Throughout the war, we celebrated Christmas the traditional way and there was never any interference from the Party. Hitler had no interest in changing that sort of thing, but Himmler did, and to get his hands around that holiday, he resurrected the Sonnenwende (Solstice) celebrations of 21 June and 21 December. The SS was required to participate and, as members of the Hitler Youth, so were we beginning in 1941. Granddad Willem, after some argument with Mum, finally gave in and let us go, but he himself refused to attend. Brother Len and I marched with the rest of the local HJ and BDM to a field outside town on a cold and windy 21 December. A big bonfire was lit and speeches were made by our Hitler Youth leader. We sang songs that had absolutely nothing to do with Christmas. Instead of ‘Silent Night, Holy Night,’ it was ‘High in the Night’ and ‘Clear Stars Bridging Heaven’. Len, of course loved it. I didn’t; simply because first, it was too cold and I had a runny nose and no handkerchief and second, instead of getting candy as we expected, we got a paper certificate saying that we had attended the festival. The homecoming afterward was much more to my liking. Granddad Willem was already busy setting up the Christmas tree and we decorated it with baubles that had been handed down in our family from almost a hundred years before. He had ‘liberated’ the tree, as he did every Christmas, in the middle of the night either from the cemetery or the nearby forest. Granddad Willem had the vision of an owl and he could smell Brögger Flönz miles away. He never got caught.

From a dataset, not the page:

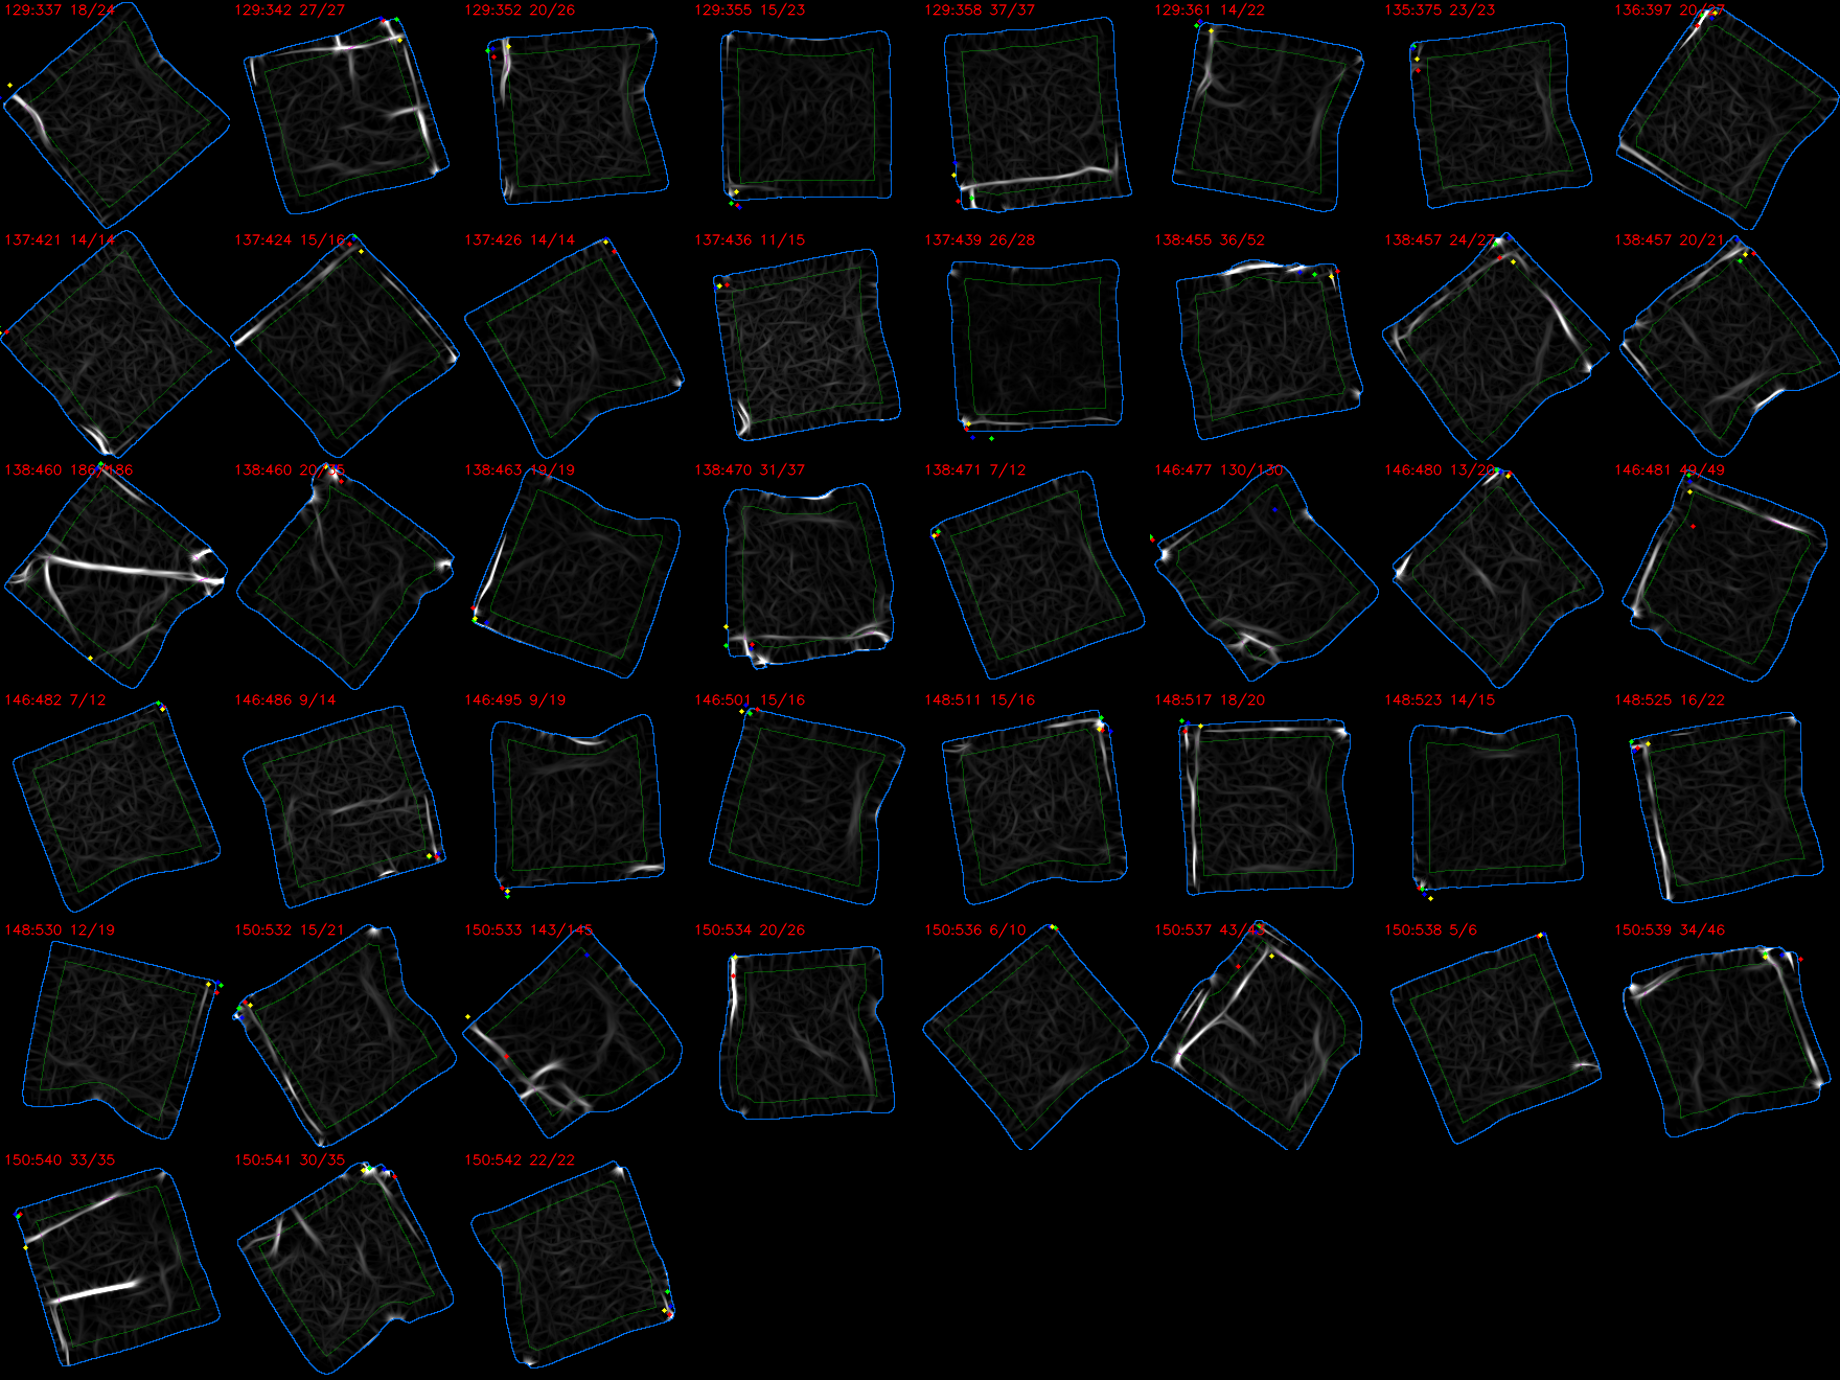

Younger children got toys at Christmas but most of them were war or Party related. There were wind-up tin tanks and guns and lead figures of SA and SS men and even Hitler, Goebbels and Göring. We could buy these for a few Pfennigs and today they sell among collectors for hundreds of dollars. Girls had jump ropes and hopscotch tiles and some collected Glanzbilder, which were small glossy lithographs. Whole scrapbooks were filled with them. The older children didn’t have much time for playing with toys. They were busy with scrap collecting and searching for medicinal plants. Weekends were spent with the Hitler Youth - marching, singing and listening to Nazi-oriented speeches. Camping weekends were welcomed by all. It meant being away from school, living in tents, cooking over open fires and pretending to learn how to be a good soldier in the future. Most of the camping weekends ended after June 1944. Being out anywhere was downright dangerous by that time and a group of Hitler Youth was a certain target for the Jabos.

Mum was careful to save enough food coupons in the weeks before Christmas to make a good selection of candy, cookies and other goodies. No Christmas is completed in Germany without Spekulatius. Now the name might sound like the name of a saint of some sort (Holy Spekulatius?), or the name of an illness. Suffering from Spekulatius certainly sounds serious, but it is in fact a traditional German Christmas cookie. They can be bought today in most shops at Christmas but you can bake your own.